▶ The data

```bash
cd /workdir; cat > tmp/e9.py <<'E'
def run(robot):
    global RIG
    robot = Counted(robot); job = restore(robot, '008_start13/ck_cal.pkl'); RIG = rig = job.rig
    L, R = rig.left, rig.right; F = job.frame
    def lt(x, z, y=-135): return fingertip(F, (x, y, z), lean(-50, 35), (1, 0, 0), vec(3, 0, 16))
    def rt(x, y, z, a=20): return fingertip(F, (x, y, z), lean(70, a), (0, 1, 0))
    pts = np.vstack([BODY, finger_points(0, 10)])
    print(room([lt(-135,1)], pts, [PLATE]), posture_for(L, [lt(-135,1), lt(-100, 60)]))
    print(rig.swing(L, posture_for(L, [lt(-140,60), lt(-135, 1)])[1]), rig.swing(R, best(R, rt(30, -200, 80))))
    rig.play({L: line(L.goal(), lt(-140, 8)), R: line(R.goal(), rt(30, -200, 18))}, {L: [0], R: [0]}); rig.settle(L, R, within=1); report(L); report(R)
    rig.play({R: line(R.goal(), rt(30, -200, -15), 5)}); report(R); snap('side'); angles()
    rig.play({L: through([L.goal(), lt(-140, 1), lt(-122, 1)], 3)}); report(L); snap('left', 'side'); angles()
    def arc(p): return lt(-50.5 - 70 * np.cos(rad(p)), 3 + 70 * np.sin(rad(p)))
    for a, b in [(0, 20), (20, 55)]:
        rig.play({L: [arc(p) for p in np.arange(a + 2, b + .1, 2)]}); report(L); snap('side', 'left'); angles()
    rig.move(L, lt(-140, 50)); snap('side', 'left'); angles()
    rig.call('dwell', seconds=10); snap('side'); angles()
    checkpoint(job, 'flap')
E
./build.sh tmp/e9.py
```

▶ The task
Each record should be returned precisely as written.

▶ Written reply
```bash
cd /workdir; cat > tmp/e9.py <<'E'
def run(robot):
    global RIG
    robot = Counted(robot); job = restore(robot, '008_start13/ck_cal.pkl'); RIG = rig = job.rig
    L, R = rig.left, rig.right; F = job.frame
    def lt(x, z, y=-135): return fingertip(F, (x, y, z), lean(-50, 35), (1, 0, 0), vec(3, 0, 16))
    def rt(x, y, z, a=20): return fingertip(F, (x, y, z), lean(70, a), (0, 1, 0))
    pts = np.vstack([BODY, finger_points(0, 10)])
    print(room([lt(-135,1)], pts, [PLATE]), posture_for(L, [lt(-135,1), lt(-100, 60)]))
    print(rig.swing(L, posture_for(L, [lt(-140,60), lt(-135, 1)])[1]), rig.swing(R, best(R, rt(30, -200, 80))))
    rig.play({L: line(L.goal(), lt(-140, 8)), R: line(R.goal(), rt(30, -200, 18))}, {L: [0], R: [0]}); rig.settle(L, R, within=1); report(L); report(R)
    rig.play({R: line(R.goal(), rt(30, -200, -15), 5)}); report(R); snap('side'); angles()
    rig.play({L: through([L.goal(), lt(-140, 1), lt(-122, 1)], 3)}); report(L); snap('left', 'side'); angles()
    def arc(p): return lt(-50.5 - 70 * np.cos(rad(p)), 3 + 70 * np.sin(rad(p)))
    for a, b in [(0, 20), (20, 55)]:
        rig.play({L: [arc(p) for p in np.arange(a + 2, b + .1, 2)]}); report(L); snap('side', 'left'); angles()
    rig.move(L, lt(-140, 50)); snap('side', 'left'); angles()
    rig.call('dwell', seconds=10); snap('side'); angles()
    checkpoint(job, 'flap')
E
./build.sh tmp/e9.py
```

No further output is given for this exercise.